The alleged attack came a week after the opposition claimed that the government carried out a poisonous gas attack on the nearby town of Sarmin, killing six and wounding dozens. Damascus denied the allegation.

Shiite rebels fire on protesters in Yemen

SANAA, Yemen – Shiite rebels fired bullets and tear gas Tuesday to disperse thousands of protesters demanding they withdraw from a southwestern province, killing six demonstrators, wounding scores more and escalating tensions in a country on the verge of civil war.

The rebels, known as Houthis, seized the capital Sanaa in September and have been advancing south alongside forces loyal to former President Ali Abdullah Saleh. In recent days they have closed in on the southern port city of Aden, where the internationally recognized President Abed Rabbo Mansour Hadi is now based.

Hadi on Tuesday asked the U.N. Security Council to authorize a military intervention “to protect Yemen and to deter the Houthi aggression expected to occur at any hour from now” against Aden and the rest of the south.
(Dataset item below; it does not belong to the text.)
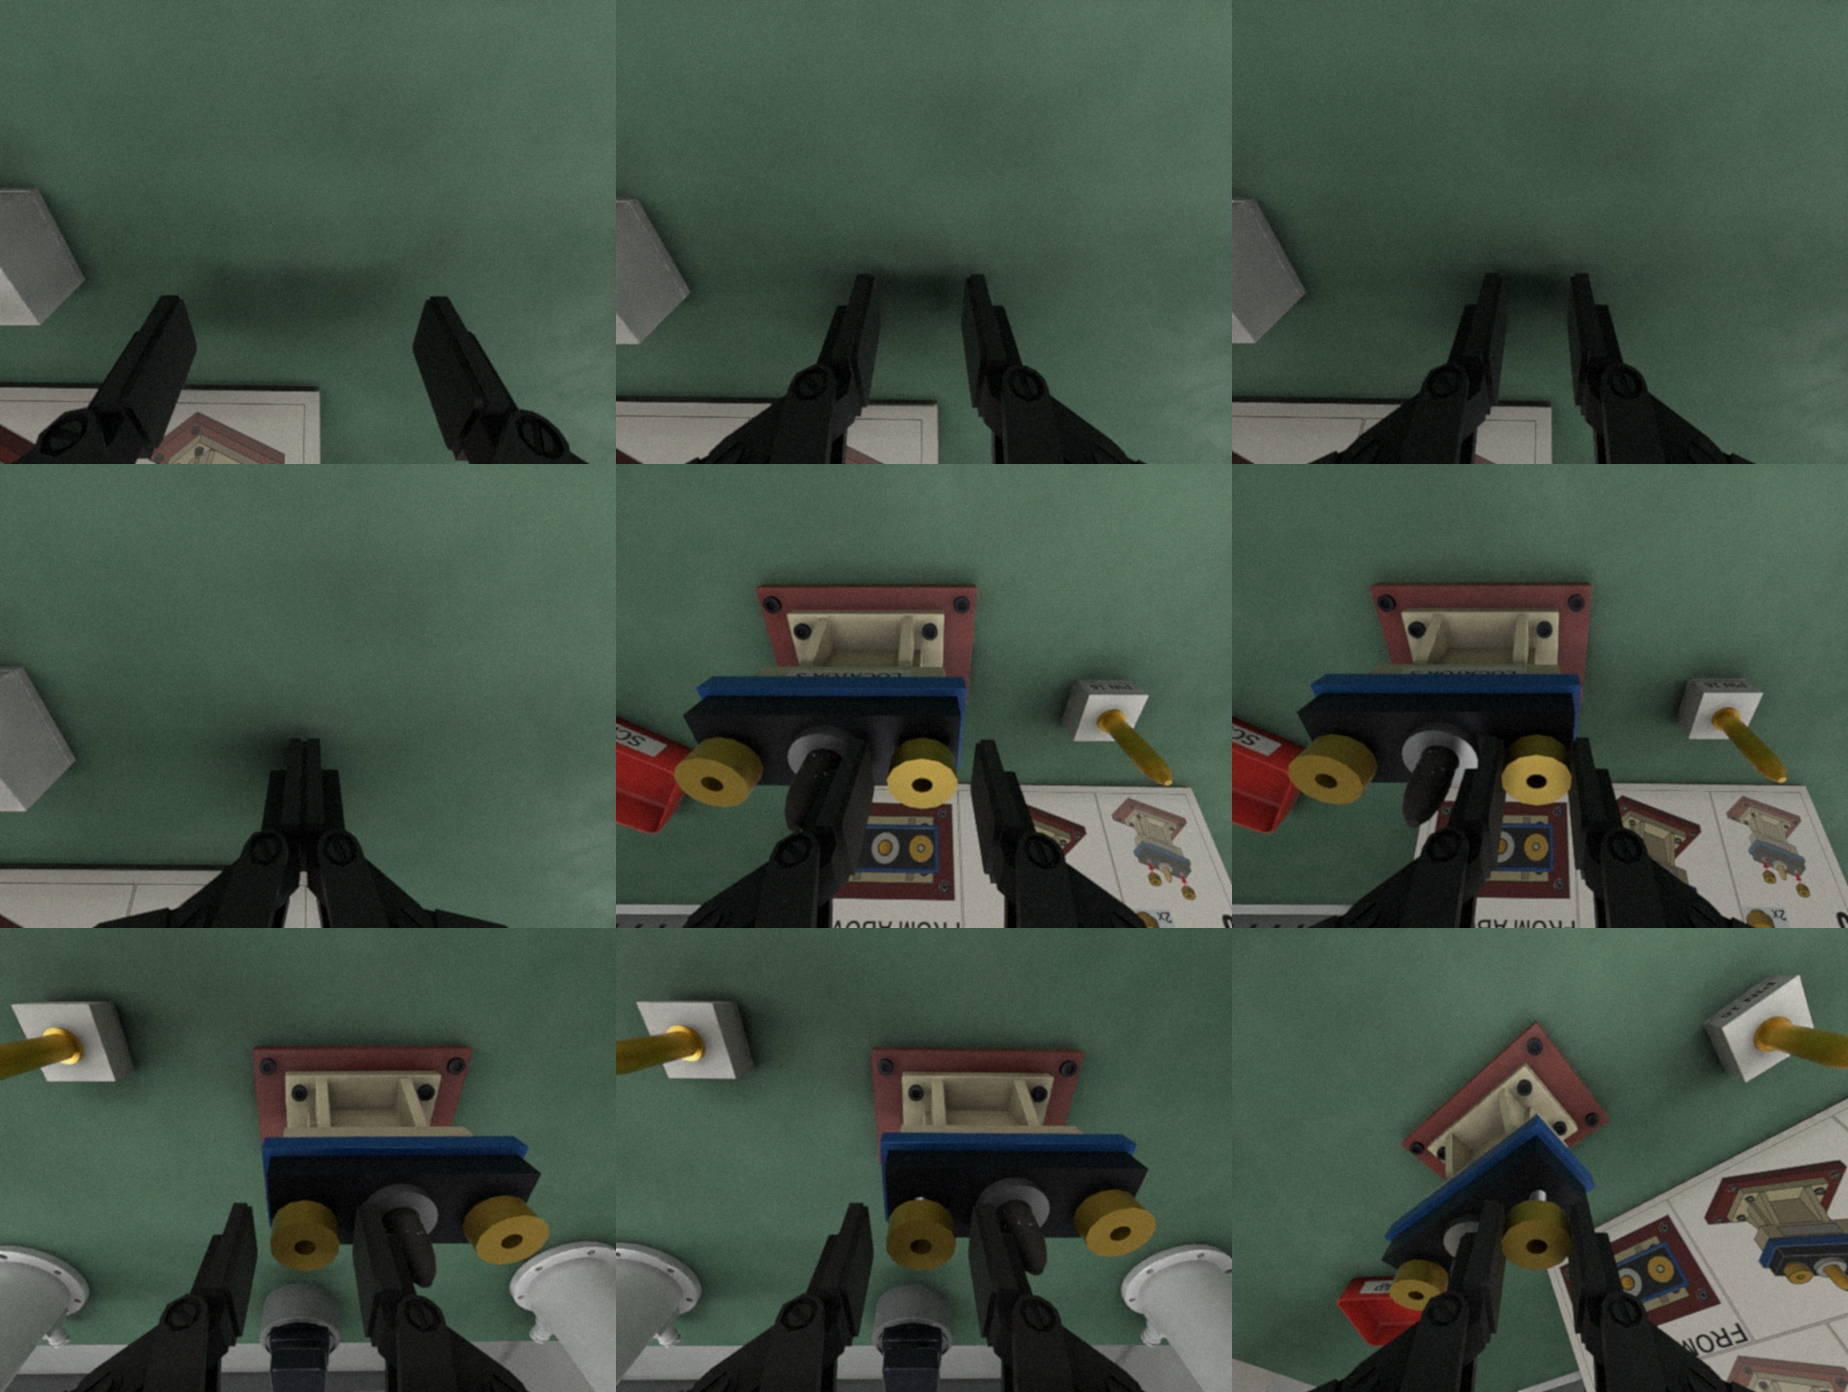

In a letter to the council’s president, Hadi said he also has asked members of the six-nation Gulf Cooperation Council and the Arab League for immediate help.

Massive protests were held in the third largest city of Taiz – which the rebels largely seized over the weekend – and in Torba, some 60 miles away, where witnesses said the streets were filled with thick black smoke from burning tires and where protesters torched three armored vehicles.

“Torba turned into a ball of fire,” said Khaled al-Asswadi, a resident. He said the protesters prevented the Houthis from advancing into the city.